Use the STAR method to structure a concise story where you defined a clear metric, analyzed data to surface underperforming business units, and drove an engineering solution that improved the metric. Emphasize your data-driven decision-making and the measurable impact of your actions.

Pro tip: Quantify the business impact (e.g., revenue increase, cost savings) and highlight how you collaborated with product or business teams to validate findings and implement changes.

1. Set the Context

Briefly describe the business situation, your role, and the goal of identifying underperforming units.

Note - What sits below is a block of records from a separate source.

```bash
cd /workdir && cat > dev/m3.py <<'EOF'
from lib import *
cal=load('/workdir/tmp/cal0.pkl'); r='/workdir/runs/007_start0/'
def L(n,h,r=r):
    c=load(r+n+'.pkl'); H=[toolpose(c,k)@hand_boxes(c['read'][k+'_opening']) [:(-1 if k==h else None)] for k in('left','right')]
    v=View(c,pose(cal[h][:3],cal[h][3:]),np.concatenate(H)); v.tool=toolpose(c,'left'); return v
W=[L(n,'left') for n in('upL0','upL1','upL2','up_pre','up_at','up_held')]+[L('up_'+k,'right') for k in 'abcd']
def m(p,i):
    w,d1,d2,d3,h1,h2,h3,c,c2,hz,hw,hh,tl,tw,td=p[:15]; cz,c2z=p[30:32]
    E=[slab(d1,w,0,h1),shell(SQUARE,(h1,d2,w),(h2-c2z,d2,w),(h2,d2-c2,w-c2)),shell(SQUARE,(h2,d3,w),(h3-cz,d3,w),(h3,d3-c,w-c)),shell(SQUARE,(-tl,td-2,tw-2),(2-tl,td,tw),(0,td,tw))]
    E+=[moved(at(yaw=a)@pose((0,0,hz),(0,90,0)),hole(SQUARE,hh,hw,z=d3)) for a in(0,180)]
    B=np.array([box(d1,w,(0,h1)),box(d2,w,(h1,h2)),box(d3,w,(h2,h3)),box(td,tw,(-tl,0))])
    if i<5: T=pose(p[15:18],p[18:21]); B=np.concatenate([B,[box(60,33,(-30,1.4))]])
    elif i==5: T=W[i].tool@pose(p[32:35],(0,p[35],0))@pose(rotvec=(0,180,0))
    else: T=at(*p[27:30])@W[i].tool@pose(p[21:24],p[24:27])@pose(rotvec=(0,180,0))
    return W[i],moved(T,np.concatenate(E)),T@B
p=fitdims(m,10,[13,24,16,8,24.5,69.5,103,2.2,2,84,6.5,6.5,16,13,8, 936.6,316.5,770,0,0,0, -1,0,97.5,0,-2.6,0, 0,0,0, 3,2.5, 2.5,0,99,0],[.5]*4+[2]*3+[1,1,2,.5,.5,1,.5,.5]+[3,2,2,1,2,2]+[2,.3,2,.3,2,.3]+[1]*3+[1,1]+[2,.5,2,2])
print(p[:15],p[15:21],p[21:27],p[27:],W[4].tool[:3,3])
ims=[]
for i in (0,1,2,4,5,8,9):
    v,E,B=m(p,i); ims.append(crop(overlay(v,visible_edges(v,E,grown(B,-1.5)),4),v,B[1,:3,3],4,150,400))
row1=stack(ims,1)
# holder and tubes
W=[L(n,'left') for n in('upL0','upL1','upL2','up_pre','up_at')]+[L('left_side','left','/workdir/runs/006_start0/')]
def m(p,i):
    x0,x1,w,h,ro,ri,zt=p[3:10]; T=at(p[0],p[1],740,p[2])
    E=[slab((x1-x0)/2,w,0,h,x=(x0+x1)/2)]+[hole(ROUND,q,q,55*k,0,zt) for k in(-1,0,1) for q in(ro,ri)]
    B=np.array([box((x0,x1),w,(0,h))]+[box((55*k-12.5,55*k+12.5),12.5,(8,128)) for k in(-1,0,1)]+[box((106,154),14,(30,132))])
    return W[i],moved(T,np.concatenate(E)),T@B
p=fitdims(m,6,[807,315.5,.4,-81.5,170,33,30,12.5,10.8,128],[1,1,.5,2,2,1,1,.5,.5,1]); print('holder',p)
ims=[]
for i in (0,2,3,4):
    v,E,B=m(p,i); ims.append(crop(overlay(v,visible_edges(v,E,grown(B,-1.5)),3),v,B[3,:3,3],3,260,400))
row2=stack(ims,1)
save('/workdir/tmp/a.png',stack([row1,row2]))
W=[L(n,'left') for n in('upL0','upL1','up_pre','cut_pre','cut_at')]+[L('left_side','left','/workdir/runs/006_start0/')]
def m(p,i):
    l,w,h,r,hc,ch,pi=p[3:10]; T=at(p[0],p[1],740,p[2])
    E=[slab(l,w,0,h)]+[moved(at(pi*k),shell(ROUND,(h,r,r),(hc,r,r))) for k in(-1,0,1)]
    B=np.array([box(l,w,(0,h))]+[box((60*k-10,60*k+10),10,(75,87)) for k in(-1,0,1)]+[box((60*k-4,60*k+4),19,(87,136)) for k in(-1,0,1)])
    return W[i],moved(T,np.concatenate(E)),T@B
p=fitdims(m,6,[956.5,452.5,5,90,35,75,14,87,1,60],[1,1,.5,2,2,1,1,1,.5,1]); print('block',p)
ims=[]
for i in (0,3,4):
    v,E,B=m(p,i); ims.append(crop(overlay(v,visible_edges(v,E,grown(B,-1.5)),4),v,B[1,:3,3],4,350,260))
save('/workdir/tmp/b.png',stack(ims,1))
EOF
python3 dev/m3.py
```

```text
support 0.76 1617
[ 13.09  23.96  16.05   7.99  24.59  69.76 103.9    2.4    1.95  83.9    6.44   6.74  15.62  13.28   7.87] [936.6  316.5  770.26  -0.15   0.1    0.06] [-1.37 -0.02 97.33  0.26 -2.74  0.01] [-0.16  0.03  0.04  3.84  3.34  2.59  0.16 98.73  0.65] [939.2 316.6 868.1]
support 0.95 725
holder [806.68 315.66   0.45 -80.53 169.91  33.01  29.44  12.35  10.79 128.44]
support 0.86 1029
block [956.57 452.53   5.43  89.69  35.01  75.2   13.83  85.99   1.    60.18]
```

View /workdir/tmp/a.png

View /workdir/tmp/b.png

Mention the metric(s) used to measure performance.

2. Data Collection & Analysis

Explain how you gathered relevant data (e.g., from databases, logs, dashboards) and the analytical methods (e.g., segmentation, trend analysis) used to pinpoint underperforming units.

3. Identify Root Causes

Describe how you dug deeper to understand why those units were underperforming, using techniques like correlation analysis, cohort analysis, or user feedback.

4. Implement Solution

Detail the engineering or process changes you made to address the root causes, and how you collaborated with cross-functional teams to execute.

5. Measure Impact

Share the results: how the metric improved, the business impact (e.g., revenue, efficiency), and any lessons learned.

Key Points to Mention

  • Specific metrics used (e.g., conversion rate, latency, error rate)
  • Data analysis tools and techniques (e.g., SQL, Python, A/B testing)
  • Root cause analysis methodology (e.g., 5 Whys, Pareto analysis)
  • Cross-functional collaboration (e.g., with product managers, business analysts)
  • Quantifiable outcome (e.g., 20% increase in conversion, $100K cost savings)
  • Amazon Leadership Principles demonstrated (e.g., Dive Deep, Deliver Results)

AI-generated suggestions, not part of the candidate's original notes. May be inaccurate — verify before relying on them.